- Born: Ruth Nadine Picardie 1 May 1964 Reading, Berkshire, England
- Died: 22 September 1997 (aged 33) London, England
- Cause of death: Breast cancer
- Education: Llanishen High School King's College, Cambridge
- Occupations: Journalist, editor
- Spouse: Matt Seaton ​(m. 1994)​
- Children: 2
- Relatives: Justine Picardie (sister)

= Ruth Picardie =

British writer and journalist

Ruth Nadine Picardie (1 May 1964 – 22 September 1997) was an English journalist and editor.

==Life==
Ruth Nadine Picardie was born on 1 May 1964 in Reading, Berkshire, the daughter of South African émigrés. She studied Social Anthropology at King's College, Cambridge. She worked as an editor and journalist for The Guardian and The Independent newspapers in the UK. She also contributed to other publications, including the New Statesman.

Her memoir of living with breast cancer, Before I Say Goodbye, was published posthumously in 2000, culled from five columns written for The Observers magazine Life, and from her personal correspondence. These were collected and edited by her husband Matt Seaton and her sister Justine Picardie.

Picardie married Seaton in Worthing, West Sussex, in 1994. They had two children. Seaton was a keen competitive cyclist and is the author of The Escape Artist, which concentrates on his love of amateur cycling but also chronicled his wife's breast cancer.

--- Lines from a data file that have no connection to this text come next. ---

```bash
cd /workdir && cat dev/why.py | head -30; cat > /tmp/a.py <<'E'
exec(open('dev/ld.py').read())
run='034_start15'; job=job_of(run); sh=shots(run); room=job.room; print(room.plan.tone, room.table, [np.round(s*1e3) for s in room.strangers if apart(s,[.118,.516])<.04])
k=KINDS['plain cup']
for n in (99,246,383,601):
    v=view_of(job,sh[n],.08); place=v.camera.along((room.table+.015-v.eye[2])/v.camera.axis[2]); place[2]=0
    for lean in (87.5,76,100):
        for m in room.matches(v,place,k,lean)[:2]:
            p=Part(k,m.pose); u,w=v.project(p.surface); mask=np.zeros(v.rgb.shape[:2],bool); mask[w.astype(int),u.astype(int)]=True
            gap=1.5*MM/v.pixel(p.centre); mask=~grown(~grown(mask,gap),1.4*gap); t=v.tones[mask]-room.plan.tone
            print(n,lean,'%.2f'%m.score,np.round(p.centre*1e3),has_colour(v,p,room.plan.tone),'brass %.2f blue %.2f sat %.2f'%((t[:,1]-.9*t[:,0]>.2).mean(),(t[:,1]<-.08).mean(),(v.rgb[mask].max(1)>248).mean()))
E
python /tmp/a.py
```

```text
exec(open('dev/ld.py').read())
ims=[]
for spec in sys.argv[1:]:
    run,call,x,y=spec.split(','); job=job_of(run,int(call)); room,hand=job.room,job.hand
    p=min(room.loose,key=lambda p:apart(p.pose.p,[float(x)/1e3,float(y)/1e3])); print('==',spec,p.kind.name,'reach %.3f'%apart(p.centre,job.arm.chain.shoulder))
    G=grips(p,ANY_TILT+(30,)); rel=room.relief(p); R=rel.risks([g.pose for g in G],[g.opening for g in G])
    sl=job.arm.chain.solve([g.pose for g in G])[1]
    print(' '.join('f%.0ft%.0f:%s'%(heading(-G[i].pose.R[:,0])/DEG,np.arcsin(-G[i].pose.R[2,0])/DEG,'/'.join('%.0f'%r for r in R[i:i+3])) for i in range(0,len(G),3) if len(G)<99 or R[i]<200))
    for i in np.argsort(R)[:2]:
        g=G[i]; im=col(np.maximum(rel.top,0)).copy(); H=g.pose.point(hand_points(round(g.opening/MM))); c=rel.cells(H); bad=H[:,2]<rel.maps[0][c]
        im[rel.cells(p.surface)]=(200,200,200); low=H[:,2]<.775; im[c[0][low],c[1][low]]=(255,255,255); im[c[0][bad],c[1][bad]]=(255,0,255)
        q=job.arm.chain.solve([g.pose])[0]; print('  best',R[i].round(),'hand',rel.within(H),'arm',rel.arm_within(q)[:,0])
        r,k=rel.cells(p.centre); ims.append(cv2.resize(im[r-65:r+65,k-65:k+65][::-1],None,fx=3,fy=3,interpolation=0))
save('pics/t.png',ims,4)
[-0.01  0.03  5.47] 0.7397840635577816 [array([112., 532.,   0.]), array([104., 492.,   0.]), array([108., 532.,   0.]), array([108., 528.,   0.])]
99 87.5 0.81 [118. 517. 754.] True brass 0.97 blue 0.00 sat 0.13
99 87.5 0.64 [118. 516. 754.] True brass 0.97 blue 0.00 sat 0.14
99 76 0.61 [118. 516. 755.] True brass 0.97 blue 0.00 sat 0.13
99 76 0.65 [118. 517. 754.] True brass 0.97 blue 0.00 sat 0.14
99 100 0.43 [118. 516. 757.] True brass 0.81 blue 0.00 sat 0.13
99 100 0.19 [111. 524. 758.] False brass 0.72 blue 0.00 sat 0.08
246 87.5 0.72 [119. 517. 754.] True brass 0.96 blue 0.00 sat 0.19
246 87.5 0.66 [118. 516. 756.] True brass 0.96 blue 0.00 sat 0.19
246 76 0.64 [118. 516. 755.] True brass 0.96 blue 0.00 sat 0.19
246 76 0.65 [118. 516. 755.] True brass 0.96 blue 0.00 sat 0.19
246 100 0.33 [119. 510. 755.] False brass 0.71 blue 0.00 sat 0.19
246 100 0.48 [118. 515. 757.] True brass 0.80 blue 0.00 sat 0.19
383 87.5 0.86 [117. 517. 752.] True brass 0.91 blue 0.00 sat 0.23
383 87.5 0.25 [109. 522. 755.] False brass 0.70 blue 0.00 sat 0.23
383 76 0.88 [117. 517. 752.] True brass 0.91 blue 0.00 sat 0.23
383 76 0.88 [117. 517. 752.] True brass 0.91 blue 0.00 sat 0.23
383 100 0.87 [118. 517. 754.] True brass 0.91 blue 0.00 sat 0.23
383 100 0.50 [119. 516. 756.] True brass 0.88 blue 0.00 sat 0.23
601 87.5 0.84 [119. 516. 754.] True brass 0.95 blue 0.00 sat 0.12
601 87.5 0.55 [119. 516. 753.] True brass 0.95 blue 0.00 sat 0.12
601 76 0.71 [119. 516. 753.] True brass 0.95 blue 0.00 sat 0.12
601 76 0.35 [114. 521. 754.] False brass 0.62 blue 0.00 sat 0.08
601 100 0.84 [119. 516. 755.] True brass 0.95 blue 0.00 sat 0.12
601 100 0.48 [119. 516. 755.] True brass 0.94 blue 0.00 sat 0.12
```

Picardie died in Lambeth, London, aged 33. Her sister Justine, along with Beth Wagstaff (who soon afterward became another victim of the disease), established The Lavender Trust in her sister's memory. The Trust focuses on raising funds and support for younger women suffering from breast cancer. Picardie and Wagstaff's surgeon, Puvaneswary Markandoo, was subsequently found responsible for other misdiagnosis and negligence in surgical operations on women, and was removed from the medical register ("struck off") by the General Medical Council in December 2011.